1:十二支大陸国際会議



今日は国際会議の日だ。僕は、猫獣人自治区の代表として参加することになった。
まだ国としては認められていない。
いつか認められる日が来るのかもわからない。
猫獣人には発情期があるのだが、国際会議も度々その発情期にぶつけられて、参加させてもらえない。嫌がらせを受ける外交の日々である。今年の会議もぶつけられるのかと思ったら、ぎりぎり発情期手前に開催されることになった。今回の盟主国は羊国だ。

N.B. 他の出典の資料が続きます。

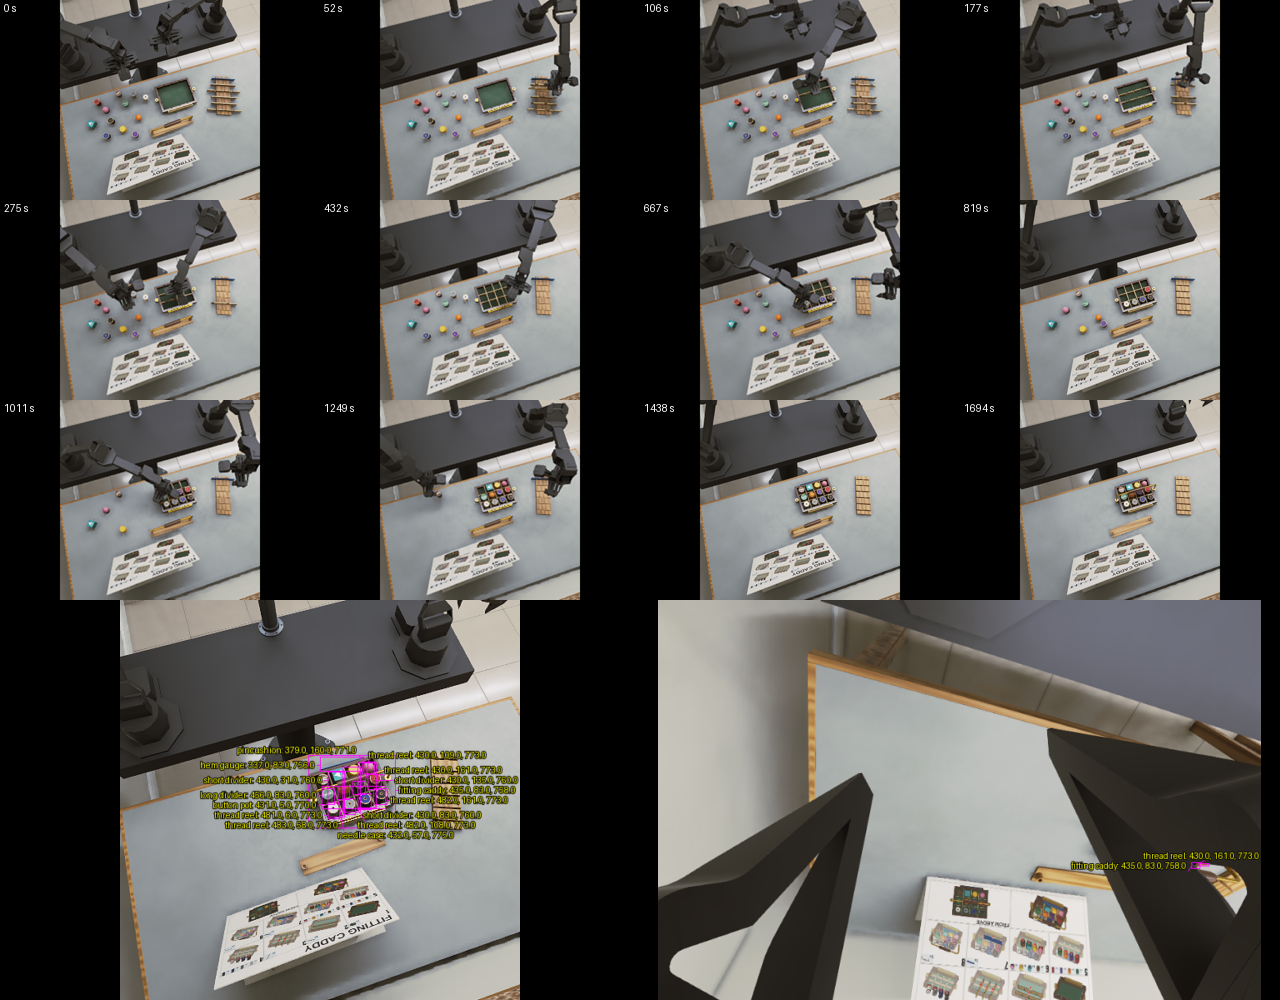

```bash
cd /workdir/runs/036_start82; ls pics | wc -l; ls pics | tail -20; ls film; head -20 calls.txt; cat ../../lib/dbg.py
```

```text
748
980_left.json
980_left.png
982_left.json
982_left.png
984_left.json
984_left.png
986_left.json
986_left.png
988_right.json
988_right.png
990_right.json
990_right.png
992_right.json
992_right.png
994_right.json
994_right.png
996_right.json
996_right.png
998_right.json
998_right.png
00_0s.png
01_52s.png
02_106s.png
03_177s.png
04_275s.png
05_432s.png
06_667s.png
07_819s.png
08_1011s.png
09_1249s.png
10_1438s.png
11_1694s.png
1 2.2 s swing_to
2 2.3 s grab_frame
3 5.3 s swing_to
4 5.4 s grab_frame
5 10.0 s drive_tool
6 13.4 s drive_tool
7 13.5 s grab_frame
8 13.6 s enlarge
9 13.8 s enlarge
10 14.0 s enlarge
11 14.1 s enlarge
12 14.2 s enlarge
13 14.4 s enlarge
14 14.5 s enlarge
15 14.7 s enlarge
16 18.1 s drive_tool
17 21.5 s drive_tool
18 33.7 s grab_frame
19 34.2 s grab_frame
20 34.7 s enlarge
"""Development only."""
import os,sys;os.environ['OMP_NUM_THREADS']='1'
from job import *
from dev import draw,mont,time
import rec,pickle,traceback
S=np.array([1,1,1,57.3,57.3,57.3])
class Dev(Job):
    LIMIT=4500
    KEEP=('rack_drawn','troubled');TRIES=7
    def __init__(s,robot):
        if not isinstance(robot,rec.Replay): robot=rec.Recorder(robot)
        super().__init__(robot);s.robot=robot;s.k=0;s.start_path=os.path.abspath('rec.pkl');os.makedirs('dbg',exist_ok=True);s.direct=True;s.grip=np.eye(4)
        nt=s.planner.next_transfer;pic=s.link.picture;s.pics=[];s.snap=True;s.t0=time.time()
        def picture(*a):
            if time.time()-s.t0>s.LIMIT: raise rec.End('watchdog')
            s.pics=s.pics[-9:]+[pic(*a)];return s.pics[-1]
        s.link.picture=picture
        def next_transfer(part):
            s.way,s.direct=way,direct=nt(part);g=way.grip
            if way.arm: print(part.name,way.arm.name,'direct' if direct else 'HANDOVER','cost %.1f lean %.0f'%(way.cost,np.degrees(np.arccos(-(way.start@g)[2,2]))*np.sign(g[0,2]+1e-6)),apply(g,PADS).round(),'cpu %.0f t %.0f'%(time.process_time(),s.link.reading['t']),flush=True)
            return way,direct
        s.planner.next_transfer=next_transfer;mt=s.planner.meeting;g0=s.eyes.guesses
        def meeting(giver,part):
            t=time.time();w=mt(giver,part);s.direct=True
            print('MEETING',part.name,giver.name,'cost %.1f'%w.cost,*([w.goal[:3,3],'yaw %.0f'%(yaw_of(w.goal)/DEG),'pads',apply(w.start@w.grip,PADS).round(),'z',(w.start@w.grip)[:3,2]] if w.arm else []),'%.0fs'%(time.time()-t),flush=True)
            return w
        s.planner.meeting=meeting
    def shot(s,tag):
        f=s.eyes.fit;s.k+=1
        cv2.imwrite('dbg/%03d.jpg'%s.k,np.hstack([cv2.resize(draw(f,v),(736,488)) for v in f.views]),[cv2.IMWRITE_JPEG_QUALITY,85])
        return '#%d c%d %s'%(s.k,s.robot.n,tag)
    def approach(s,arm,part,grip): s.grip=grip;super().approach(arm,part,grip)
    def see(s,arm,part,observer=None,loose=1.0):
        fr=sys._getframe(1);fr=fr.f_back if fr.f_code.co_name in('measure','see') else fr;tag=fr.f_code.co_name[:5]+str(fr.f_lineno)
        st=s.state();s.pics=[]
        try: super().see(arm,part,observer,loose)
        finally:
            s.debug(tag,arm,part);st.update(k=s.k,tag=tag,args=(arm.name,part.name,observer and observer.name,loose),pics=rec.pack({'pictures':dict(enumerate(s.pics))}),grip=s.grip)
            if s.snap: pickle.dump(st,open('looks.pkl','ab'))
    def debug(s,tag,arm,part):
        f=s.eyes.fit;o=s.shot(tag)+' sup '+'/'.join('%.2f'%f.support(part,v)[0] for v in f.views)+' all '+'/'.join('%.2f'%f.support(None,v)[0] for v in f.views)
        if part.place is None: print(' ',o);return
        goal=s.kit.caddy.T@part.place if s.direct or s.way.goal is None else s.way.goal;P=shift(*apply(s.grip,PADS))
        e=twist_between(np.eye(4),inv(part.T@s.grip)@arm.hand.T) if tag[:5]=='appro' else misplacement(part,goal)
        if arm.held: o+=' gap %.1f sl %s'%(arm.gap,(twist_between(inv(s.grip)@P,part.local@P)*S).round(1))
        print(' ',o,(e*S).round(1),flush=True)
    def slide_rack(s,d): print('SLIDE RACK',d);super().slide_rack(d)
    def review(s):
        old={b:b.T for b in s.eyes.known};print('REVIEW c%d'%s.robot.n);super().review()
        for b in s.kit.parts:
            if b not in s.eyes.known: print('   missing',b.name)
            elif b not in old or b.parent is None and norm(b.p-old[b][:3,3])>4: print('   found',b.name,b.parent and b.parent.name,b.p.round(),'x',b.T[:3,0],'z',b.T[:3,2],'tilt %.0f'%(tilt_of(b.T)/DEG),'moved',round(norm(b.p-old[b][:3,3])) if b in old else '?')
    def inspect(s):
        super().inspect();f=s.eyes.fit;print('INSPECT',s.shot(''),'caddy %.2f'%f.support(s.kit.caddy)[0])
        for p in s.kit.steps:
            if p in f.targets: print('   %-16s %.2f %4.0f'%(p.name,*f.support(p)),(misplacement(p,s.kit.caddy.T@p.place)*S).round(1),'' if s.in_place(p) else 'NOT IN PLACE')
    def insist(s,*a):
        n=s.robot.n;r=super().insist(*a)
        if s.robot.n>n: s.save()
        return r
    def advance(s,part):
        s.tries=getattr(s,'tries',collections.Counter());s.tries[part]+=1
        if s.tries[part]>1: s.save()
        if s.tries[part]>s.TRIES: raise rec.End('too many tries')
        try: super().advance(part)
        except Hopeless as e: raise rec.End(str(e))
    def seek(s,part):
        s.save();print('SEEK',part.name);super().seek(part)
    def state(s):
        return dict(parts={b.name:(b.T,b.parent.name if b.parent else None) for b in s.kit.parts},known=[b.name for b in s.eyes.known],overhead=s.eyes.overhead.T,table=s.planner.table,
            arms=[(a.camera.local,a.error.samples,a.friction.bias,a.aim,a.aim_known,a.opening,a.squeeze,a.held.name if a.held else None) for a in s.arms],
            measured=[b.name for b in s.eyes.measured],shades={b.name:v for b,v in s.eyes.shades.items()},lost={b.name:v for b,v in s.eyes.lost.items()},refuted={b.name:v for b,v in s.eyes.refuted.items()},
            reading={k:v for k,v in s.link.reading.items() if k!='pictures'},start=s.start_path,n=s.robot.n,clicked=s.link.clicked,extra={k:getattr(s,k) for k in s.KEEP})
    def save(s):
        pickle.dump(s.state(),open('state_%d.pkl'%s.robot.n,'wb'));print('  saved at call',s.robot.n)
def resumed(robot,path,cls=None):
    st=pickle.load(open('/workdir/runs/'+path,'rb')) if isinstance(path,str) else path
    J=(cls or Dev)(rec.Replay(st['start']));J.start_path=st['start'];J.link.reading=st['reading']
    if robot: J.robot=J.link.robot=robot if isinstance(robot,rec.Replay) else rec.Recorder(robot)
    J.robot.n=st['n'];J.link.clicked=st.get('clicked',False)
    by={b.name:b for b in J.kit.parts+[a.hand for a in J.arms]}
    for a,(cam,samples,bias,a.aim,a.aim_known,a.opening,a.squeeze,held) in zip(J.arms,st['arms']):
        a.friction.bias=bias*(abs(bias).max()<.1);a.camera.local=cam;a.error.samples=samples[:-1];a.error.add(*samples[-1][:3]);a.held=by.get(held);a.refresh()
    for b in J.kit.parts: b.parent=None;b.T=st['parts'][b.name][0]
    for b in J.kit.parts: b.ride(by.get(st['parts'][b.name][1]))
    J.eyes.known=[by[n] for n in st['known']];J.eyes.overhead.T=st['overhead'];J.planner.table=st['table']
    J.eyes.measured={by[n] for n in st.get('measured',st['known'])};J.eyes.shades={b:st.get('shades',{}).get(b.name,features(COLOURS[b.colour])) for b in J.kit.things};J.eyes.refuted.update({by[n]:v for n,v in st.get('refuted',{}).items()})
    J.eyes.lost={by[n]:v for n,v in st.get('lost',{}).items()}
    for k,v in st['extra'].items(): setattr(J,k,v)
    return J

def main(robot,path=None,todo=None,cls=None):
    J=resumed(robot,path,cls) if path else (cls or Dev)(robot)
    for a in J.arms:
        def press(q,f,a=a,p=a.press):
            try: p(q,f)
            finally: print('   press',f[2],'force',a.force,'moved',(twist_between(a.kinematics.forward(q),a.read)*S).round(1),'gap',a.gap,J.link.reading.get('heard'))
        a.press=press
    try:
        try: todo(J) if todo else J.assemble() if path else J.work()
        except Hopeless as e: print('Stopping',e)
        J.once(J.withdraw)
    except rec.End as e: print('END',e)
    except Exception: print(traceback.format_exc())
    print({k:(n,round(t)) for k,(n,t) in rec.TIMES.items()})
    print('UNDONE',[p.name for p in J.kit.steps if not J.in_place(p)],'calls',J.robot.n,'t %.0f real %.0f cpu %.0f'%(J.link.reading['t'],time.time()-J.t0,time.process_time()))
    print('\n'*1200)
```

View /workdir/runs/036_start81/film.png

これから羊獣人には感謝しよう。

「なんで猫がここにいるんだよ」
「あれだろ? 羊国の国王が代替わりするから、一応お披露目に呼んだんだろ? じゃなきゃ呼ばれるわけがねぇだろ」

様々な場所から嘲笑する声が飛んでくる。だけどこんなものには僕はもう慣れた。それよりもしっかりと会議に出て、必要があれば発言することが大切なのだ。国際社会の一員として。そう自分を慰めたけれど、あちこちから飛んでくる忍び笑いに悲しくもなる。

「自治権のある国家の代表を呼ぶのは当然のことだ」

――その時場が静まり返った。
驚いて顔を上げると、そこには一人の青年が立っていた。もこもこのファー付きの上着を着ている。角はない。角を魔術で消すことが出来るほどの実力者――王族だ。服装からして、あれは、羊の毛だ。羊獣人国プロヴァートの新しい王様なのだと思う。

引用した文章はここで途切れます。